I was oblivious to 1Sound.
I knew that Rod Underhill -- an
attorney, author and member of the MP3.com founding group -- was up to
something new music-related, but I was sketchy on the details. That all changed
when Lana Crowley contacted me. Rod's partner in the venture wanted to talk to
me. He had some ideas that he wanted to bounce off of me. He wanted to know if
I was interested in lending a hand.
Why did Michael Danke want a piece of me? It could have been
a combination of things. I was one of the few indie artists to have sampled the
major label life when my band Paris By Air was briefly signed to Sony's
Columbia Records. I didn't exactly fit the mode of the starving musician. I had
an MBA. I was a writer-analyst for the Webby-award winning Motley Fool website.

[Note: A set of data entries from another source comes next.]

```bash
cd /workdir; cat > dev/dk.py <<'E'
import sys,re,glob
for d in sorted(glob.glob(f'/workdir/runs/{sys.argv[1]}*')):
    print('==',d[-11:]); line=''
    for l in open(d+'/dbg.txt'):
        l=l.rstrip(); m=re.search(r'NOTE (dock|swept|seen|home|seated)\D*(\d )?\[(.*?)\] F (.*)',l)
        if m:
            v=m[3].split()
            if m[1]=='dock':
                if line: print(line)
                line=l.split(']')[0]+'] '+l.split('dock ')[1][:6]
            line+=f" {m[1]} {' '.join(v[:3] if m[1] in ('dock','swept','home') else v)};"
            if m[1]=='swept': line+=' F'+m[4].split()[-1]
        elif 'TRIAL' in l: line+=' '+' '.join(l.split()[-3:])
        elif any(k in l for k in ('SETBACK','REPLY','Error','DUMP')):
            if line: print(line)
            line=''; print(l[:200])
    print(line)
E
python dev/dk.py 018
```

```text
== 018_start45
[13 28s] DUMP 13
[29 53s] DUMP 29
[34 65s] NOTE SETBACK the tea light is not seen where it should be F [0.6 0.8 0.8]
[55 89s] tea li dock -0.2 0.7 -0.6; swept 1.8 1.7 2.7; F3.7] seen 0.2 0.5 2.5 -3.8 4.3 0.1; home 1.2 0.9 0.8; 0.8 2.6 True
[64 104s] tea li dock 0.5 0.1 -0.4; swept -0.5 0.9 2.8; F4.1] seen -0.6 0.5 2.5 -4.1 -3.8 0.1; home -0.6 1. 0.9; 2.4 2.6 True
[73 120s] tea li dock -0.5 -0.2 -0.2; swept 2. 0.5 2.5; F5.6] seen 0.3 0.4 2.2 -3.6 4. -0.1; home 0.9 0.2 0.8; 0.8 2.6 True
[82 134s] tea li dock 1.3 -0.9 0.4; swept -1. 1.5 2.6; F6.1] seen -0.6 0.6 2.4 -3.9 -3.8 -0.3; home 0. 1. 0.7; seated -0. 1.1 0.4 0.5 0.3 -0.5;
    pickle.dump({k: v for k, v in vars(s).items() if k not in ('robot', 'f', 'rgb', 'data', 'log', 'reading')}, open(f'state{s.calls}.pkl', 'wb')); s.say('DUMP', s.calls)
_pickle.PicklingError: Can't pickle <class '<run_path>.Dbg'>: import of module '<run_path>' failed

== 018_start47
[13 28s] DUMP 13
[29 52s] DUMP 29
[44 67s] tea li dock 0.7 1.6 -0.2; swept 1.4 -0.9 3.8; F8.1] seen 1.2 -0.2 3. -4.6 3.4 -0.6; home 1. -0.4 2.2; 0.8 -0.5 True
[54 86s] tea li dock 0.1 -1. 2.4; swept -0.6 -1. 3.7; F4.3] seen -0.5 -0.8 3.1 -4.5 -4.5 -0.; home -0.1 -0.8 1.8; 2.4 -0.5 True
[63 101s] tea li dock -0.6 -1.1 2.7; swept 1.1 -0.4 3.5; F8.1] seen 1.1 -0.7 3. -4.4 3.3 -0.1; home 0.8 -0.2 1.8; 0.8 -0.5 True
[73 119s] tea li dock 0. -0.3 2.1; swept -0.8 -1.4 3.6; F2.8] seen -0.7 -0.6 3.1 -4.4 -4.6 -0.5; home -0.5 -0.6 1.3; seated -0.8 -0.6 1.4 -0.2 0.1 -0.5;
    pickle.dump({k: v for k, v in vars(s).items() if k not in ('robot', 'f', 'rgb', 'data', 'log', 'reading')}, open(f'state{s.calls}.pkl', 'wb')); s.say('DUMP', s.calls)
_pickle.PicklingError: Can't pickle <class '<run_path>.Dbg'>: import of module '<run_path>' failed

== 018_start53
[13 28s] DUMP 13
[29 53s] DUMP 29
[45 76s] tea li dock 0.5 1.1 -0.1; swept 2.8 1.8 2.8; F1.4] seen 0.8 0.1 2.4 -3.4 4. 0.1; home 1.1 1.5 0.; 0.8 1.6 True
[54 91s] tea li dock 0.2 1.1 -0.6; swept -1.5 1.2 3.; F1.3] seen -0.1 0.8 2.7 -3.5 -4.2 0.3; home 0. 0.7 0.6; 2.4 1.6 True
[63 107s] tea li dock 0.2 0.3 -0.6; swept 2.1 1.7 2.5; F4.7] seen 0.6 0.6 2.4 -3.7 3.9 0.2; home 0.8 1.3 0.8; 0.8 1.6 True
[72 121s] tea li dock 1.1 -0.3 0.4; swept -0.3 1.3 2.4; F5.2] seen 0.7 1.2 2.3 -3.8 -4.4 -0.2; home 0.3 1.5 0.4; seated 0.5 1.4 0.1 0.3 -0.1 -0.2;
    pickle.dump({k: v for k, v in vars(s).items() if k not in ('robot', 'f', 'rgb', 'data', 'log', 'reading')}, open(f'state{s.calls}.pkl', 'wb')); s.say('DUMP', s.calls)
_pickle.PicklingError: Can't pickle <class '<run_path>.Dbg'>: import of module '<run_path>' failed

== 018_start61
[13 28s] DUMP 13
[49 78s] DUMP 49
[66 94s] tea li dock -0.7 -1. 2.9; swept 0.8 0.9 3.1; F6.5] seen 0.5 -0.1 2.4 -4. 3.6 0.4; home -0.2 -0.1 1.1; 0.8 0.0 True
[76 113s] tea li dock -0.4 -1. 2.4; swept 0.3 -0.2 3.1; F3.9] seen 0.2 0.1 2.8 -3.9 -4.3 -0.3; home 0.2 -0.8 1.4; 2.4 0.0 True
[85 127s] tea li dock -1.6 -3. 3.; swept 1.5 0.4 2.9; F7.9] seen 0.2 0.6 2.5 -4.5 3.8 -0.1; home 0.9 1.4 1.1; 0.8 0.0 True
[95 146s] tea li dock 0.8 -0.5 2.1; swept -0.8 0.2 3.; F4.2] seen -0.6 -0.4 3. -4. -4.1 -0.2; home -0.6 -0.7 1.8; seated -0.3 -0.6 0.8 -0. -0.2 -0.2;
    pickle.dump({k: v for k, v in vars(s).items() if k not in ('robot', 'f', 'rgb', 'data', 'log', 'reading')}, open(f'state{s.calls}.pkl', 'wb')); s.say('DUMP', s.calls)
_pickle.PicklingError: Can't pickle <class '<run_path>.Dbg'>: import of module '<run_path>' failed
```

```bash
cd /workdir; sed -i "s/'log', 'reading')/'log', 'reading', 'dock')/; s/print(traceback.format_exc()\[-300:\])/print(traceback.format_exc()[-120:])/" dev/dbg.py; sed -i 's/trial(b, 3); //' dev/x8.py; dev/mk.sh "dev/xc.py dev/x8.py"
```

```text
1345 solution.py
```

Michael would later admit that he wanted me for my words. On
the MP3.com message board I had created a NO FEE SOPHIE persona, trying to
assist my fellow artists with tips and tricks for online, and offline,
promotion. I hosted virtual promo clinics. I kept my identity under wraps as
long as possible, but I welcomed the opportunity to take off my disguise under
my own terms. MP3.com took notice and had me write weekly promo tips that
appeared on the artist log-in page. MP3.com invited me to be the panel
moderator for the Getting Signed forum at its final ACE event in San Diego.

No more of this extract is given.